Cropping cannot increase the size. The only explanation is that your input and output have different compressions.

papilio
8th November 2007, 17:45
Hi neoron2,

As I had tried to explain, both the 5 GB file and the 50 GB file went in and out having selected (Uncompressed RGB/YCbCr), which I assume (could easily be wrong) means no codec on either file going in or out, *if* my understanding is correct.

However, I just tried applying msu lossless to both, and they did indeed come out identical! I'm not sure I understand it (well, I know I don't!), But thank you!!

And thanks especially for putting up with the exasperation and patience required in solving my problem!

All my best,
papilio

qyot27
9th November 2007, 00:34
The option for Uncompressed RGB/YCbCr doesn't mean it performs no conversion of the video format - it means that the frames in the image are stored without any specialized compression algorithm, and the output size for each frame is calculable using (dimensions x bit depth / 8) / 1000 for the kilobyte value per frame.
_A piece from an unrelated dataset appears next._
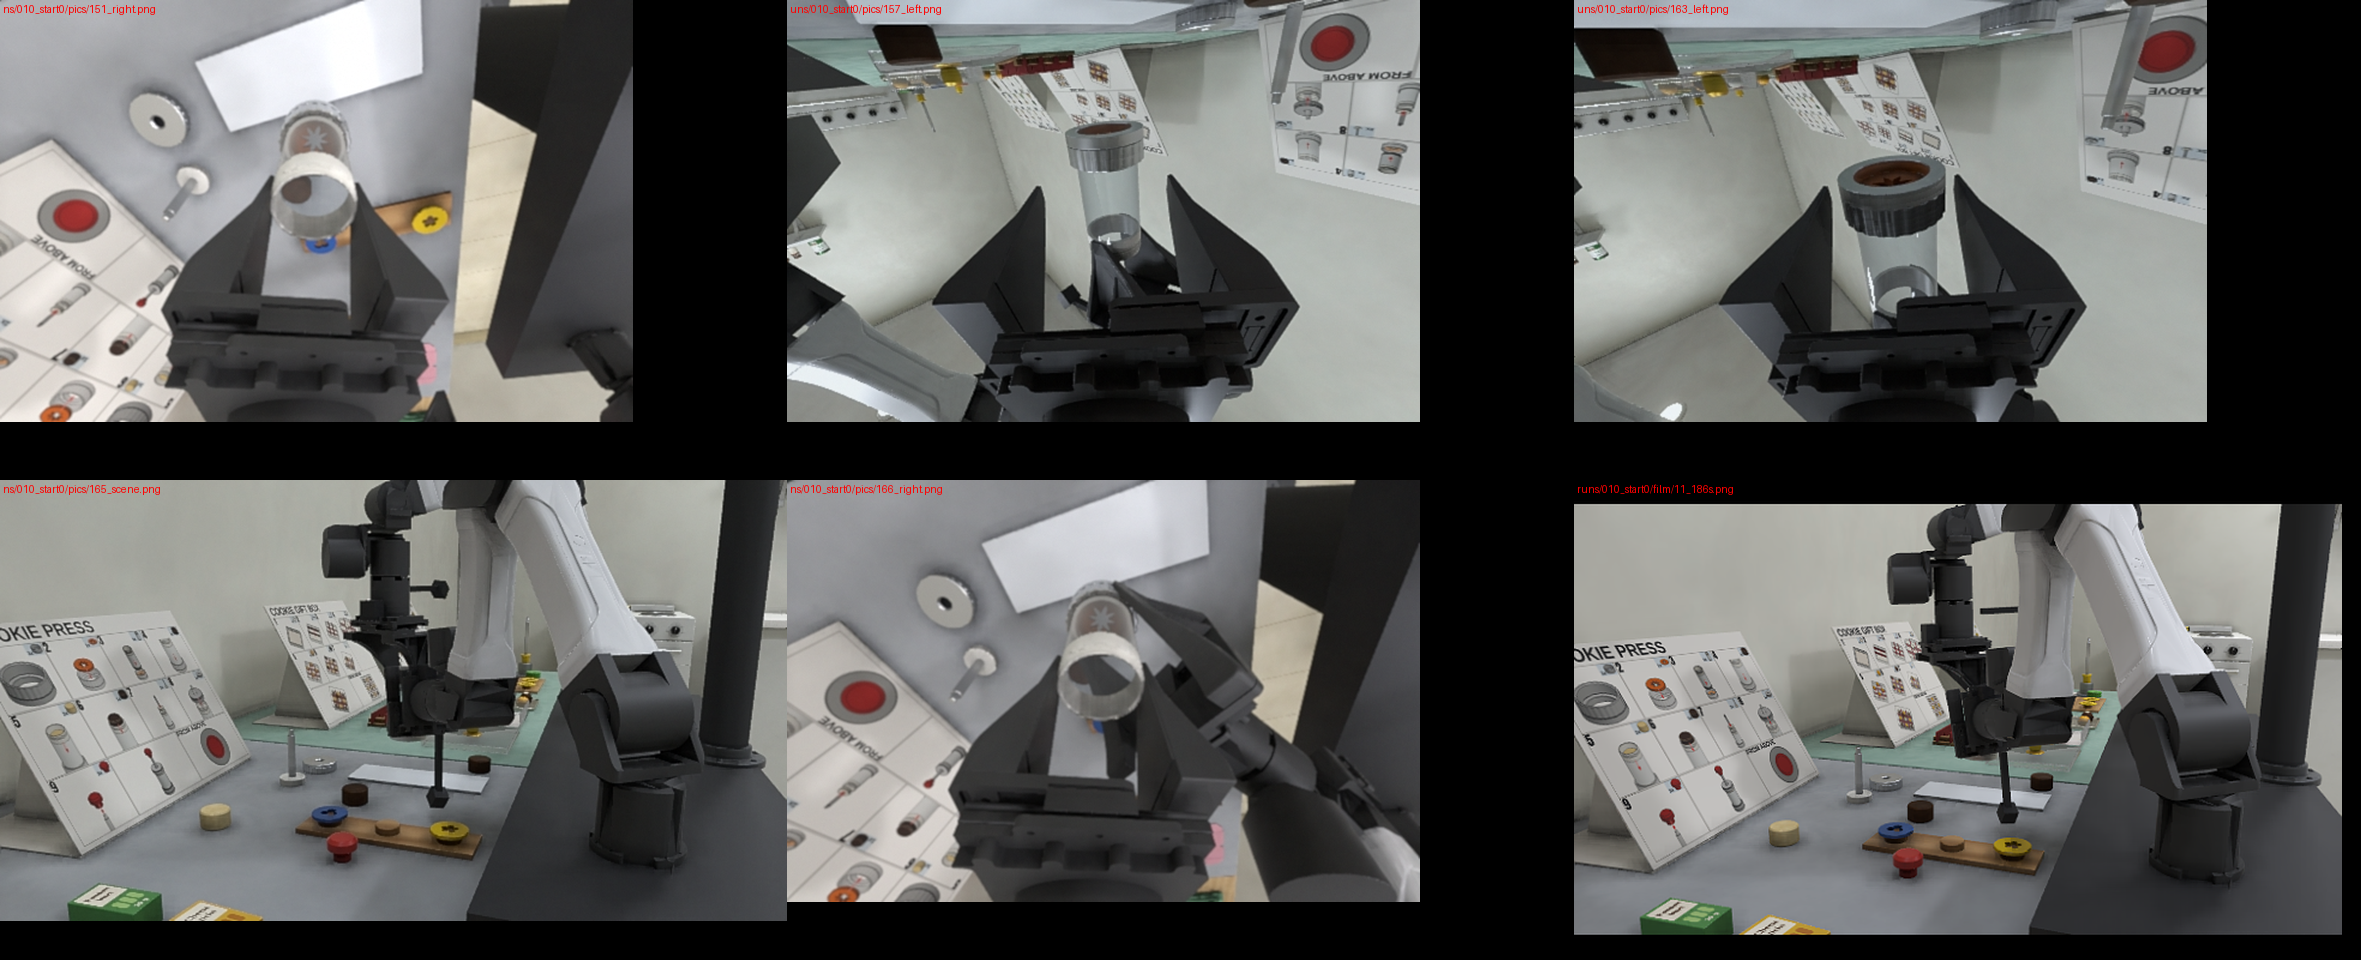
Now, multiply that value by whatever your framerate is and then multiply again by how many seconds long it is and that's the output size, or thereabouts given container overhead, in Uncompressed RGB - I don't know how to calculate it for YCbCr, as I've never saved files to Uncompressed data in that colorspace.

For no additional compression to be applied in VirtualDub, it is necessary to use Direct Stream Copy mode, in which circumstance no filters are able to be used unless the video is being served in with an AviSynth script (and in that case, it appears to VDub as being Uncompressed anyway - in the circumstances of using a script, the filtering is done in the script, not VDub). Having VirtualDub set on Full Processing mode will decompress and recompress your video while doing a colorspace conversion to RGB and the output size is totally dependent on what you have Compression set on.

papilio
11th November 2007, 19:56
Thanks qyot27,

Helpful things to know -- I am learning!